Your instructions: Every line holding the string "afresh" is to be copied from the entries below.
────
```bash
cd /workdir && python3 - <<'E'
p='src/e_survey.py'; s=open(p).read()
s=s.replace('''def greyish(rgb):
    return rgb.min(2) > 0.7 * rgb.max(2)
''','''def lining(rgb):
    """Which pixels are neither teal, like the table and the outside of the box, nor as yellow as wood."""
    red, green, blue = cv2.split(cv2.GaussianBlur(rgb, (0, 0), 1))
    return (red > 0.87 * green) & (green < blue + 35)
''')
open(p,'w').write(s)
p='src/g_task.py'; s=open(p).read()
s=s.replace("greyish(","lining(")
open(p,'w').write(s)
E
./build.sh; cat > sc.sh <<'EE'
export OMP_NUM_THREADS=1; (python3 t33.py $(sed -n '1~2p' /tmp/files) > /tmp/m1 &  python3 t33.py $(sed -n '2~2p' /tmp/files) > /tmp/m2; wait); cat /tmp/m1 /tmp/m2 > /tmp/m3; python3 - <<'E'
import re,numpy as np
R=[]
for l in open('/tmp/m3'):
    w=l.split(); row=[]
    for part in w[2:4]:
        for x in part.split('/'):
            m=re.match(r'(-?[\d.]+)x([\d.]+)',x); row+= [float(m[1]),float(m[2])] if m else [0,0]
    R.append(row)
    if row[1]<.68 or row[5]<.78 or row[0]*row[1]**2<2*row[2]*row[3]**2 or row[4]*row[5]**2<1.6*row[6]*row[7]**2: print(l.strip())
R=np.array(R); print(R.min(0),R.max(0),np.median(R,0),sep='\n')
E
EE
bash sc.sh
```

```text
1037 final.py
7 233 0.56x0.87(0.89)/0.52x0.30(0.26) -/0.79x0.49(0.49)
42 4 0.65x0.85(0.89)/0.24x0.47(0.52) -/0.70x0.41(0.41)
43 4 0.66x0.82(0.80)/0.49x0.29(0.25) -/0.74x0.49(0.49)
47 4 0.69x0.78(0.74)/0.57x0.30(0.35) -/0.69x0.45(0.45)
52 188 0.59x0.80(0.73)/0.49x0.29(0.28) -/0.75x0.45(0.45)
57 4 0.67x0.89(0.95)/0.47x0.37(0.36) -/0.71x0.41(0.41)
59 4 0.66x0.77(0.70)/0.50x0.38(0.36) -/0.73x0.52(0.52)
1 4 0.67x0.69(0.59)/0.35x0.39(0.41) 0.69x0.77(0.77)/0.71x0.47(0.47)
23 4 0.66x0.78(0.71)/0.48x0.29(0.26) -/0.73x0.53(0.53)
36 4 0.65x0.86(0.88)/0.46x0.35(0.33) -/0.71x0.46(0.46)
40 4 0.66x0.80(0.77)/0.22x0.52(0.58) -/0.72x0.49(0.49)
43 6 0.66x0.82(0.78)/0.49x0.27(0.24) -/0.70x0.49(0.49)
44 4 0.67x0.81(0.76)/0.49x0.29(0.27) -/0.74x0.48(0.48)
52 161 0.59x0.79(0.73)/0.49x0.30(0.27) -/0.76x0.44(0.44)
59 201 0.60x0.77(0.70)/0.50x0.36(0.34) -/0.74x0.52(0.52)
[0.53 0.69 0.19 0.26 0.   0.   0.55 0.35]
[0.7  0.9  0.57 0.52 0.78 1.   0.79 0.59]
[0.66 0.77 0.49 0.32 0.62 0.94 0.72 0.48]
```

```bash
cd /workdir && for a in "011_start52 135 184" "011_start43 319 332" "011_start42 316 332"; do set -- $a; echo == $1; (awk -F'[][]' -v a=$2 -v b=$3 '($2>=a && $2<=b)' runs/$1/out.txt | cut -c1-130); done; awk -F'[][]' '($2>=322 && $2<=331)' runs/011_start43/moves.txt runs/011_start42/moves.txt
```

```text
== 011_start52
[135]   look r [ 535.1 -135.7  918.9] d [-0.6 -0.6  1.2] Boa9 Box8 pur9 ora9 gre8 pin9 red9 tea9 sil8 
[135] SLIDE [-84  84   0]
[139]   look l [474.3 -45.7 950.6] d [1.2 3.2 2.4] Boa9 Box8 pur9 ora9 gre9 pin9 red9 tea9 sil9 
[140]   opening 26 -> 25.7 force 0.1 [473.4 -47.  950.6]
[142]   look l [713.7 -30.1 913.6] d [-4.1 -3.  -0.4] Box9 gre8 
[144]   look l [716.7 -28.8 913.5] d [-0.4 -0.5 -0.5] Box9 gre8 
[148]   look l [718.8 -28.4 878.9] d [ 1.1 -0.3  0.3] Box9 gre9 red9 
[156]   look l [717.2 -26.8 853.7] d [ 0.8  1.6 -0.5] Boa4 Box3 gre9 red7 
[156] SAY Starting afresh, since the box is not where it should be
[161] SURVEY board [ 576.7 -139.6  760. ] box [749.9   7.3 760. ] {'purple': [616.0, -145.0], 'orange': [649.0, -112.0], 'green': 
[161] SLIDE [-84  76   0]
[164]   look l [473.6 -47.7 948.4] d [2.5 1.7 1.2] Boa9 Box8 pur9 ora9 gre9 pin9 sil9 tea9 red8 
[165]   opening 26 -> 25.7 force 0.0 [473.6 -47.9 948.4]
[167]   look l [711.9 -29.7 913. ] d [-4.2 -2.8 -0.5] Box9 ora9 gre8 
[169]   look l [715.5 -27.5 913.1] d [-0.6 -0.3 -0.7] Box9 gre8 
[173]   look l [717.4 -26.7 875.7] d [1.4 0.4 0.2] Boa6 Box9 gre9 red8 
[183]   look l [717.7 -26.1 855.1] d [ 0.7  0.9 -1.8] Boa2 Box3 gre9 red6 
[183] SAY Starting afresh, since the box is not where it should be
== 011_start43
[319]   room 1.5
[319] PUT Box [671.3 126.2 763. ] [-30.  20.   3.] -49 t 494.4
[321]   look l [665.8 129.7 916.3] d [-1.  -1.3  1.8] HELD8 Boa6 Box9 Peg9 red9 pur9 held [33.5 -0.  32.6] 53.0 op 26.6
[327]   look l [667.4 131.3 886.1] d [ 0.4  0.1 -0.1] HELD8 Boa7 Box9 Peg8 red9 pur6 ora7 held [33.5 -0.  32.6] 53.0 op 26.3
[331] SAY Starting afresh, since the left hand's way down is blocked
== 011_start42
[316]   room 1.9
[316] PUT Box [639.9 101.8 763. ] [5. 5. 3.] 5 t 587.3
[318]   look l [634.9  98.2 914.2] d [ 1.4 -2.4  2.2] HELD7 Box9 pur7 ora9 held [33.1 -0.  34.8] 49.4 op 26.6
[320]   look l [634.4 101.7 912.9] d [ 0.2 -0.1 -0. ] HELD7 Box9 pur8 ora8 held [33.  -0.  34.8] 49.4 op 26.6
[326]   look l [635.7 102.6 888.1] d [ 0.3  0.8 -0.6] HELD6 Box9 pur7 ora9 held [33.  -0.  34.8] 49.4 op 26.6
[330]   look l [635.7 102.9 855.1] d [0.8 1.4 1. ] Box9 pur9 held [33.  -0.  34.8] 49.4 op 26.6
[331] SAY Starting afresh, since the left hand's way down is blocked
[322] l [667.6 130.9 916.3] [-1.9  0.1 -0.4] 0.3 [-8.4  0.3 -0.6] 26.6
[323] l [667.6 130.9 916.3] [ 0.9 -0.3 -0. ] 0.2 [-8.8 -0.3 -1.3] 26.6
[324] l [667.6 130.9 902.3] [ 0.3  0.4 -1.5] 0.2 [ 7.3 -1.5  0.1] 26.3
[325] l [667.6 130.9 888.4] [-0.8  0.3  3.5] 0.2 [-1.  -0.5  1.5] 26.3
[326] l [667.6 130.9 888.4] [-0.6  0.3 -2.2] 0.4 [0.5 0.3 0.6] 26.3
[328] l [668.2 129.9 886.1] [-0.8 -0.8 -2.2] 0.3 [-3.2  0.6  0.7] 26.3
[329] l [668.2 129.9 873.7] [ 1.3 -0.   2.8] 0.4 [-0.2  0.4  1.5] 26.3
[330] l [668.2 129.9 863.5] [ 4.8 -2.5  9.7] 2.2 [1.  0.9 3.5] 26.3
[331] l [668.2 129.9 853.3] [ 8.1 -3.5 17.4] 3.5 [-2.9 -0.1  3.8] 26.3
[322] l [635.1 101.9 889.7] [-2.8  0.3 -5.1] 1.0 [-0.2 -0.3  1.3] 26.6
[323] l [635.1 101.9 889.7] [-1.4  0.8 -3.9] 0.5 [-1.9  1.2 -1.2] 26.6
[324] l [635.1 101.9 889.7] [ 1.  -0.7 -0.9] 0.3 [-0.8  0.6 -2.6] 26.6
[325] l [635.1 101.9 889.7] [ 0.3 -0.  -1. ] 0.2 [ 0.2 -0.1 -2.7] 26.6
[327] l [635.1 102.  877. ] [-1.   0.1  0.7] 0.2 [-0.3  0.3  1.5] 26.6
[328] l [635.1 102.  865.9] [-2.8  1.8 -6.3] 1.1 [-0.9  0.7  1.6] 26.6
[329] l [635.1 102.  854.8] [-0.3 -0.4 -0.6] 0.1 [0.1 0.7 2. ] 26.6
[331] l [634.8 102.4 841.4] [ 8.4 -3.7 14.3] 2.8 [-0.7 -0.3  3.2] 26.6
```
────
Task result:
[156] SAY Starting afresh, since the box is not where it should be
[183] SAY Starting afresh, since the box is not where it should be
[331] SAY Starting afresh, since the left hand's way down is blocked
[331] SAY Starting afresh, since the left hand's way down is blocked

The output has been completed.